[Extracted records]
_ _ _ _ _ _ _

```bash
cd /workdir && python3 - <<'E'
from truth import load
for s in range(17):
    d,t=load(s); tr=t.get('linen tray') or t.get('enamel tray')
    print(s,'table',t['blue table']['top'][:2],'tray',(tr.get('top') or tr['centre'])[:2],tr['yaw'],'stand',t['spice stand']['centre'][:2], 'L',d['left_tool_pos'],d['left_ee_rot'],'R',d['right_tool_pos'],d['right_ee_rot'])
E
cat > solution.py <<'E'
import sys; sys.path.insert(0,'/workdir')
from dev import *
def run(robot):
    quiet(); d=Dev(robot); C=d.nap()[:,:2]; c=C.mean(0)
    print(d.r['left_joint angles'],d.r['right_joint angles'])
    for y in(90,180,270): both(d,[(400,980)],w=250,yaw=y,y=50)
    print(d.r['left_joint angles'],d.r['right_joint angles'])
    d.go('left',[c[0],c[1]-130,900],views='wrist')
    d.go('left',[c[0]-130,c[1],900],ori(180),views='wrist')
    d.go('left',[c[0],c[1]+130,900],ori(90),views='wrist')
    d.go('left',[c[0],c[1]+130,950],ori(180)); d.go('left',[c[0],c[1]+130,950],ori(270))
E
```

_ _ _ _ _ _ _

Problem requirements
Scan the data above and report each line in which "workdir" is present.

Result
cd /workdir && python3 - <<'E'
import sys; sys.path.insert(0,'/workdir')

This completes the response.